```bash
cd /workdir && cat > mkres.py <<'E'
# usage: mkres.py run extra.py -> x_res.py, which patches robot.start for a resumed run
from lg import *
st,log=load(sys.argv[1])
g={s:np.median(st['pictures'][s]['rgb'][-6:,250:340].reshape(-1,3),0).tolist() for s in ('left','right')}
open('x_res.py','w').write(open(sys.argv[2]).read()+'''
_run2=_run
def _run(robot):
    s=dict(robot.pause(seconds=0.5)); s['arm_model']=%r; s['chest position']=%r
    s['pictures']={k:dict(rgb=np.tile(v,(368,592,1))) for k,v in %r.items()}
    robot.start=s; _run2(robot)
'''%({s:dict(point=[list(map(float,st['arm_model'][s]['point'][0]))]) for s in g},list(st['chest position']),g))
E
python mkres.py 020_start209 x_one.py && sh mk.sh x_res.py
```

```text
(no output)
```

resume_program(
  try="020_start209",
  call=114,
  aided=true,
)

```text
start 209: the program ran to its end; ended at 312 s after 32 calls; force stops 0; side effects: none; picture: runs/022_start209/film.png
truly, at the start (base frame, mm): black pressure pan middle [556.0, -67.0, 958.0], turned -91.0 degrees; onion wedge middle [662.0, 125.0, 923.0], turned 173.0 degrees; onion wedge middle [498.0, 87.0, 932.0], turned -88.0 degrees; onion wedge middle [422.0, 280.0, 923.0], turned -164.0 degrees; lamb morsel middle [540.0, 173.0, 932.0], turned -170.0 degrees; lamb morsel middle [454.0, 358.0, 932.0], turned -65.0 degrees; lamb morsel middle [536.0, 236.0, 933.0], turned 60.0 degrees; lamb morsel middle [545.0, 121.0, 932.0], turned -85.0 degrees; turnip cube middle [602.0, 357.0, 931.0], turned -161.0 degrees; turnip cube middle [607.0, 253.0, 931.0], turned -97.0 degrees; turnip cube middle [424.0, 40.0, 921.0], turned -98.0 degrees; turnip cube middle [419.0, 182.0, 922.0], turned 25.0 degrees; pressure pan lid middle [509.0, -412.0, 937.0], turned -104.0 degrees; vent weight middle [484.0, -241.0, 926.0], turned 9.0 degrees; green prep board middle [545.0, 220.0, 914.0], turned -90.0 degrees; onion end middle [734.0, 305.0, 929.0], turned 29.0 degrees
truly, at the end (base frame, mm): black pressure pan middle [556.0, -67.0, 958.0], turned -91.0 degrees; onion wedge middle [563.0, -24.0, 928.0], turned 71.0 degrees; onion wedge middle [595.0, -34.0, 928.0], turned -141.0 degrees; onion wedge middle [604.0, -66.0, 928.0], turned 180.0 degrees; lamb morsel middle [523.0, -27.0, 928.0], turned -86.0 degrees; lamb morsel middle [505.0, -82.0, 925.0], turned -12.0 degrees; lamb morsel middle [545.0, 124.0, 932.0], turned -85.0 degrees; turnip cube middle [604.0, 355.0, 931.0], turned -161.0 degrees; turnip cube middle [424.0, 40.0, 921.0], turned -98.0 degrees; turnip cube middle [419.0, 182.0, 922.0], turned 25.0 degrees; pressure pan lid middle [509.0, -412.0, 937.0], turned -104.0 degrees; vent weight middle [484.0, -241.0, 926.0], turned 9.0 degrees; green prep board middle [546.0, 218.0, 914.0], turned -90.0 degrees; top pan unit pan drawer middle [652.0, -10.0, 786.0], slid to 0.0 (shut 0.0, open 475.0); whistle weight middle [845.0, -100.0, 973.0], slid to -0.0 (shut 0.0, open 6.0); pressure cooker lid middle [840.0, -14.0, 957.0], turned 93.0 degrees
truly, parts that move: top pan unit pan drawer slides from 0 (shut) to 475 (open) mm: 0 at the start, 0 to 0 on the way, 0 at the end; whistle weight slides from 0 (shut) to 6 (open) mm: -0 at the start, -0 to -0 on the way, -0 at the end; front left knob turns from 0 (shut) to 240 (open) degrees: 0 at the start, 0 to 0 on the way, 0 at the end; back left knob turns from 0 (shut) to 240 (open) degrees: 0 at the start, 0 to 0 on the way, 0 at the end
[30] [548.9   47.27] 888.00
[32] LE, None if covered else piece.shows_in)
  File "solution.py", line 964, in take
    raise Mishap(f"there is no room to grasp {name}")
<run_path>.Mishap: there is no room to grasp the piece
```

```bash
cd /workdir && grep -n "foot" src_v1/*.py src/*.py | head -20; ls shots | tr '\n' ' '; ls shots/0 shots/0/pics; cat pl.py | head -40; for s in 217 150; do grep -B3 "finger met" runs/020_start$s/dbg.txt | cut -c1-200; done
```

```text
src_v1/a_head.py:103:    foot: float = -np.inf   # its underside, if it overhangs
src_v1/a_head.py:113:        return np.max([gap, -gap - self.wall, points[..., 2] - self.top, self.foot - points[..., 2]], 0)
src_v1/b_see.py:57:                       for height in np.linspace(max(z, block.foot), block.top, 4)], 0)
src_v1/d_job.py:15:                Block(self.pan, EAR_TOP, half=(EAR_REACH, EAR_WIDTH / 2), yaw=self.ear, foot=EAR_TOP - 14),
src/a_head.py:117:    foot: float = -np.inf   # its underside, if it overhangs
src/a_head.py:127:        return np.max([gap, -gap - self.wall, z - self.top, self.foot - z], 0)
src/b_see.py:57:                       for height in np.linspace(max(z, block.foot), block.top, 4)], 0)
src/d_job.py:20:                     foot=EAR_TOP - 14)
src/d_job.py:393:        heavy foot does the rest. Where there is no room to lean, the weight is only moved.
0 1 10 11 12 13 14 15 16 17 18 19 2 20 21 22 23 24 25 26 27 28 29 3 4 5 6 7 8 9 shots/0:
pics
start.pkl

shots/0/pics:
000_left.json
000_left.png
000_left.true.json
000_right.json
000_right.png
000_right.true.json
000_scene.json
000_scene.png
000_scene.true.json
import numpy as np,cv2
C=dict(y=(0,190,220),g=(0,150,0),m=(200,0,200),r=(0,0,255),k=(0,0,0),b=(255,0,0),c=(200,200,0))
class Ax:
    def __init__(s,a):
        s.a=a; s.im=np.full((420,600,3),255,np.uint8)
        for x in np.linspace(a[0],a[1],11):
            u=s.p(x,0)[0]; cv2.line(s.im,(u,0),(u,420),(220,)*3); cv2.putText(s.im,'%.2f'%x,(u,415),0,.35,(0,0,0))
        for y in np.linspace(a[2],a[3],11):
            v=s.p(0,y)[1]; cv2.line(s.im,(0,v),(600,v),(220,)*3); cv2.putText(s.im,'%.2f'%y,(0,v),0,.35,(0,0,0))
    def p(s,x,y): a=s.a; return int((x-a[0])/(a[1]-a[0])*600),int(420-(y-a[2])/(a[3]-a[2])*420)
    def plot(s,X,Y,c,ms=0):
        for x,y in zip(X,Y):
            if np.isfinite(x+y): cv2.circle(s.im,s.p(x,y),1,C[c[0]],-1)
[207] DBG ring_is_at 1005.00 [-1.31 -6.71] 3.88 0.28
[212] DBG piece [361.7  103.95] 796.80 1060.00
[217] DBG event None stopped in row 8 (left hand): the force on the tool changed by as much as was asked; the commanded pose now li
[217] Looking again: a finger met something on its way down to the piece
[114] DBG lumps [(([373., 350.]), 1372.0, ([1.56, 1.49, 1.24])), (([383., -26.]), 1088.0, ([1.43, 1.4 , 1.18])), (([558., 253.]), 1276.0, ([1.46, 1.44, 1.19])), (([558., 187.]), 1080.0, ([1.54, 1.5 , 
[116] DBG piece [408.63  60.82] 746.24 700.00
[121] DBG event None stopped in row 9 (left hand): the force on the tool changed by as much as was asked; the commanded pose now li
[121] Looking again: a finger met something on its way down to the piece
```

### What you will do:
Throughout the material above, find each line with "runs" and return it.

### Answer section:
start 209: the program ran to its end; ended at 312 s after 32 calls; force stops 0; side effects: none; picture: runs/022_start209/film.png
cd /workdir && grep -n "foot" src_v1/*.py src/*.py | head -20; ls shots | tr '\n' ' '; ls shots/0 shots/0/pics; cat pl.py | head -40; for s in 217 150; do grep -B3 "finger met" runs/020_start$s/dbg.txt | cut -c1-200; done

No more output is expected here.